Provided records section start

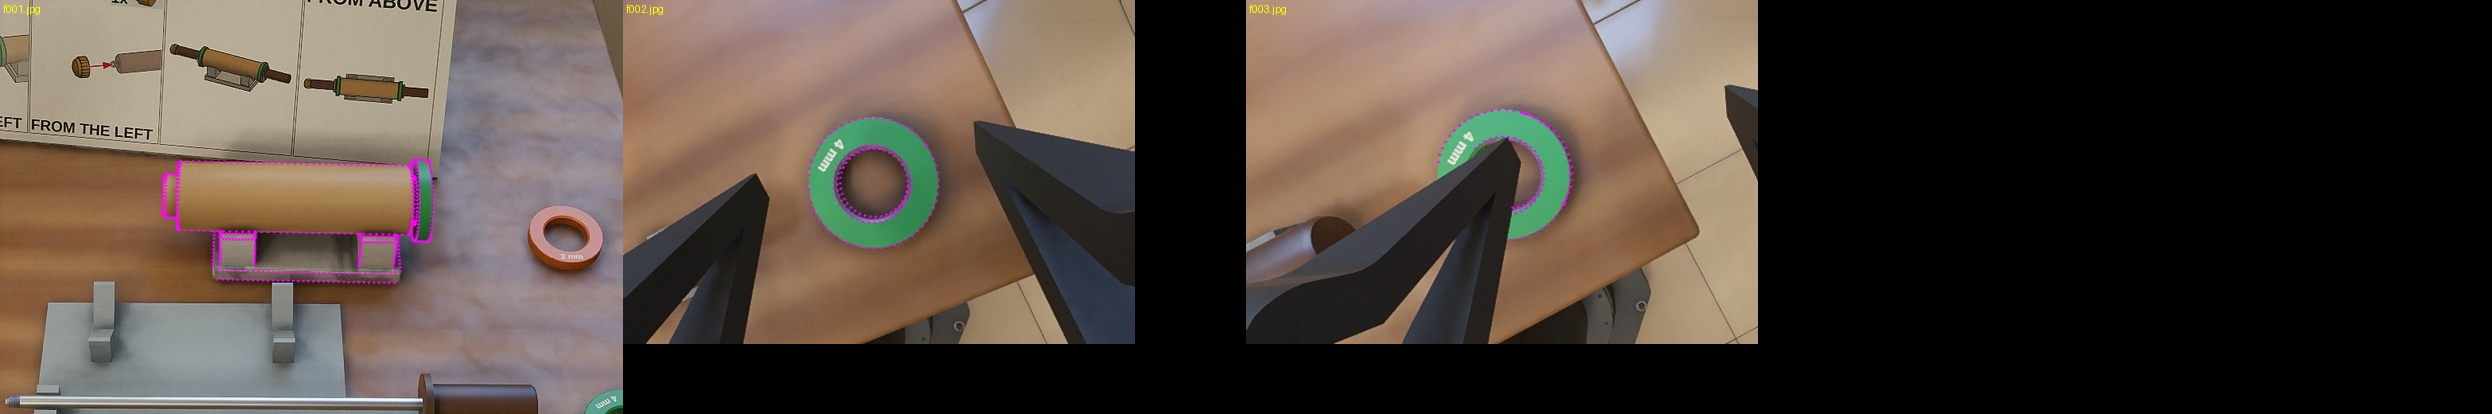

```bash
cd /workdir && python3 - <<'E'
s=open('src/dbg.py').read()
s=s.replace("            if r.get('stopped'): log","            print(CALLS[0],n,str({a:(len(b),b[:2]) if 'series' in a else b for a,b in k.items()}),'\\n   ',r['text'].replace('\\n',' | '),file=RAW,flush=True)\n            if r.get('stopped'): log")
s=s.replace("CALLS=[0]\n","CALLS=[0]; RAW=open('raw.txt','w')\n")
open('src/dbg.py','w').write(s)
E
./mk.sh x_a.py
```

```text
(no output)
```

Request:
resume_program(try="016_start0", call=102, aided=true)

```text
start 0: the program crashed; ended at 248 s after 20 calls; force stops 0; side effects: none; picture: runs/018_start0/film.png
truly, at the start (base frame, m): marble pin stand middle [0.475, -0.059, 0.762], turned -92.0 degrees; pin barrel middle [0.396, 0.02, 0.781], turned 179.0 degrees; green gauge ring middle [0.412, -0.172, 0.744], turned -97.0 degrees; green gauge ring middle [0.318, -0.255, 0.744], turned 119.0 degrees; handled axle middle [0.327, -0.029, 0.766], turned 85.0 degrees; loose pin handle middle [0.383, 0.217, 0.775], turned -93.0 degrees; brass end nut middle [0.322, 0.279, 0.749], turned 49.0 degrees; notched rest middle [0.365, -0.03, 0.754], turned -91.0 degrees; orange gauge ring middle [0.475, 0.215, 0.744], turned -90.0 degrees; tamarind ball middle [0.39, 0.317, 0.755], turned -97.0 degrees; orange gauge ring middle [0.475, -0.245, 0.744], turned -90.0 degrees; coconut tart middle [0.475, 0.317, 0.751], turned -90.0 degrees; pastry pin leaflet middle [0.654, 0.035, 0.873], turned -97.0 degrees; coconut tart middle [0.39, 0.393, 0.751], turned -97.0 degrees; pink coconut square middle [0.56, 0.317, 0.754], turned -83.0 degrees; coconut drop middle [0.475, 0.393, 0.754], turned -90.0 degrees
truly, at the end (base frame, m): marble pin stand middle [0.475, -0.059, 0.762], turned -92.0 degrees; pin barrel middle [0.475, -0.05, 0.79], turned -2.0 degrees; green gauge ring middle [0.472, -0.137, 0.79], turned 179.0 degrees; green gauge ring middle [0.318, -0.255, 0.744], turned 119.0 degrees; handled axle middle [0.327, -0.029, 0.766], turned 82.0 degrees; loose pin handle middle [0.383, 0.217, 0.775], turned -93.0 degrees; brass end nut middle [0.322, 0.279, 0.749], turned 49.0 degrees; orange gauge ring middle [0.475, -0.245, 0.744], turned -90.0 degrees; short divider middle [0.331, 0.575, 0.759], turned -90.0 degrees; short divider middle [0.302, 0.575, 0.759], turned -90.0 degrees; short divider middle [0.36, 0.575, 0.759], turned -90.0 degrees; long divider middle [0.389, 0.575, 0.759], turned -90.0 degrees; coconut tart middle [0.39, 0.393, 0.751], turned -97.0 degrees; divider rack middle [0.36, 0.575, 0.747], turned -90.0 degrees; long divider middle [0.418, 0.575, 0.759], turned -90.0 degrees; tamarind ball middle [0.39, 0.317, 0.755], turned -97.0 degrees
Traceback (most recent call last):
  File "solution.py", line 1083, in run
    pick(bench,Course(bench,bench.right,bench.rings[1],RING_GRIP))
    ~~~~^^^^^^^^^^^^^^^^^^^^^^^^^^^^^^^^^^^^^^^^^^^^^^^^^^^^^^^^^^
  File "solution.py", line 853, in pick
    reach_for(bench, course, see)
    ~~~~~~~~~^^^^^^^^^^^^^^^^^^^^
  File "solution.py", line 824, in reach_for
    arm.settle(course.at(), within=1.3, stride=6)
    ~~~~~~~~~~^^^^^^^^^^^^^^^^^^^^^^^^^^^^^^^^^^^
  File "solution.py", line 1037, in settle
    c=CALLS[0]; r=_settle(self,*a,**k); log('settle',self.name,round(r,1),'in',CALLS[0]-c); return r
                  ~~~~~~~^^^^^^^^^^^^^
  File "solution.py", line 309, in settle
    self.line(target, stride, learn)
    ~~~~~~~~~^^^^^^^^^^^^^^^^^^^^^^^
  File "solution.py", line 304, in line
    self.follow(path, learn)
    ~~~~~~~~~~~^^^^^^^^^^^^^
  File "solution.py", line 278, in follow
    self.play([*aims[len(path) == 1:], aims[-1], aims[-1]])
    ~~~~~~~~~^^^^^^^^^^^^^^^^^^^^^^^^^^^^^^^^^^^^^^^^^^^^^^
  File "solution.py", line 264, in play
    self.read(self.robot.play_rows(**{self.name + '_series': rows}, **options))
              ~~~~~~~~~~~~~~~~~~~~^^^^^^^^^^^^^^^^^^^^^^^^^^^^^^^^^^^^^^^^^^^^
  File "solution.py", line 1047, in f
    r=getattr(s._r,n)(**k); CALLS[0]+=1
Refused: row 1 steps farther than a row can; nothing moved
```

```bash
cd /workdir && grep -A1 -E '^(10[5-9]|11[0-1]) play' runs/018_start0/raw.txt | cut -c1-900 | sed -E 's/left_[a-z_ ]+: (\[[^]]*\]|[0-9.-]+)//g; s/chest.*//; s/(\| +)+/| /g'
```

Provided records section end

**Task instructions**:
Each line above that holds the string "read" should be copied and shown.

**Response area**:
s=open('src/dbg.py').read()
    self.read(self.robot.play_rows(**{self.name + '_series': rows}, **options))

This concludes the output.